To take care of that contingency, there were two Berets with M-70 grenade launchers and two more with 7.65-mm machine guns, 120-round belts of ammunition draped around their shoulders.
It didn’t happen that way of course.
The left of the double doors opened, and half a dozen North Vietnamese soldiers rushed out. Then somebody inside concluded that discretion was the best part of valor, and hurriedly closed the door.
Geoff fired the shotgun as fast as he could at the soldiers outside. The shotgun was loaded with XX shotshells, each shell containing twelve lead pellets about the size and weight of the bullet in a .32 ACP pistol bullet.
The hai
r at the base of his neck curled as the Green Berets fired around him, the hissing crack of 5.56-mm M-16 rounds; the sharper, deeper crack of 7.62 NATO rounds; and the sort of a whistling thump of the 70-mm grenade throwers.
The North Vietnamese went down quickly, but not before they had taken out three Green Berets.
Geoff dug in the pockets of his ripstop camouflage nylons for more shells. At the same time he glanced at the downed Berets. Experience told him they were dead. Then his eye caught a fired shotshell on the ground to his left. The way it had landed he could read “DEER & BEAR LOAD” in gold letters. As he loaded the last shotshell, he looked at the building, and then up at the roofline.
Craig Lowell, carrying a cut-down M-16 barrel up in the crook of his elbow, was looking down at them.

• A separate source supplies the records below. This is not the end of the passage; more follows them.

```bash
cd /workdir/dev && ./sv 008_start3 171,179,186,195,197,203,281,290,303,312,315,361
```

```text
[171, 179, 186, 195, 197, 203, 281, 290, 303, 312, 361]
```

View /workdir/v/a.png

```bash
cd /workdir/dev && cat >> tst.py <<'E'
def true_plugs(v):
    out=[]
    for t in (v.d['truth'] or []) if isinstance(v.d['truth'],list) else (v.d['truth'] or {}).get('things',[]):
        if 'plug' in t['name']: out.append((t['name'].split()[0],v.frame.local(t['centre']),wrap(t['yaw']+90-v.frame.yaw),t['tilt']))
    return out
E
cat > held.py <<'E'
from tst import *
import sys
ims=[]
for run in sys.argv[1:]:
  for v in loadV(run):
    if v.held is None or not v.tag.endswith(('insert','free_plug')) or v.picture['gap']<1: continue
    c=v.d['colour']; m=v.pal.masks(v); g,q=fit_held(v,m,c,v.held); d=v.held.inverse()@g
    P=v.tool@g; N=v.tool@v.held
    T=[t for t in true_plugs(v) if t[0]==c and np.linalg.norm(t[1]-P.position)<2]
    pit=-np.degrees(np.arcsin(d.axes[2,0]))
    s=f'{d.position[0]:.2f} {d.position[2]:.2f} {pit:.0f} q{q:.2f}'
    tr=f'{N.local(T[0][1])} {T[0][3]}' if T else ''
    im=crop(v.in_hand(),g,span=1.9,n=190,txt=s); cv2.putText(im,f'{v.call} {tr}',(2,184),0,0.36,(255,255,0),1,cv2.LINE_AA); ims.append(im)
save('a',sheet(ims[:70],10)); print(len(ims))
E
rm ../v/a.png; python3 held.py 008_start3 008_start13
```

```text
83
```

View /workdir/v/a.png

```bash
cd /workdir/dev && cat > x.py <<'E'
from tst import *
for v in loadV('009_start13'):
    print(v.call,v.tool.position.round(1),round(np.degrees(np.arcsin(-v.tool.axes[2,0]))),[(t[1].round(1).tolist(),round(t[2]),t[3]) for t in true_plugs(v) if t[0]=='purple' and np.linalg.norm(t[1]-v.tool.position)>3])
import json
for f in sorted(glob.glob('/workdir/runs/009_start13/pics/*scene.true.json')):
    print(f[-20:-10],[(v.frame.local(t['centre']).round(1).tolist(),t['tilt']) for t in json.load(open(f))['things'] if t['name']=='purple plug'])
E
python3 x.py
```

Geoff returned his attention to what was going on in front of him.
In very much the same position a quail hunter assumes when his dogs have gone on a point, two of the Berets carrying grenade launchers walked up to him, put the stocks to their shoulders, and carefully aimed the launchers at the doors. There was a muted, shotgun-like noise, and a half moment later, the sound of the 70-mm grenades going off.
The left door fell inward.
There followed sustained bursts from two M-60 machine guns, to sweep the corridor beyond. The Berets reloaded the grenade launchers as they walked, unhurriedly, to the door. Then they fired another round into the corridor.
Geoff hoped that Tex Williams would not be in the line of fire. When the Berets with machine guns trotted to the door, and peeked inside, Geoff ran after them.
The corridor inside held fifteen dead North Vietnamese. Growing puddles of blood were on the stone floor. At the far end of the corridor was another set of double doors opening onto the interior courtyard.
Though they had been blown off their hinges by the 70-mm grenades, they were not down. And then one of the doors moved.
The machine-gunners raised their weapon muzzles.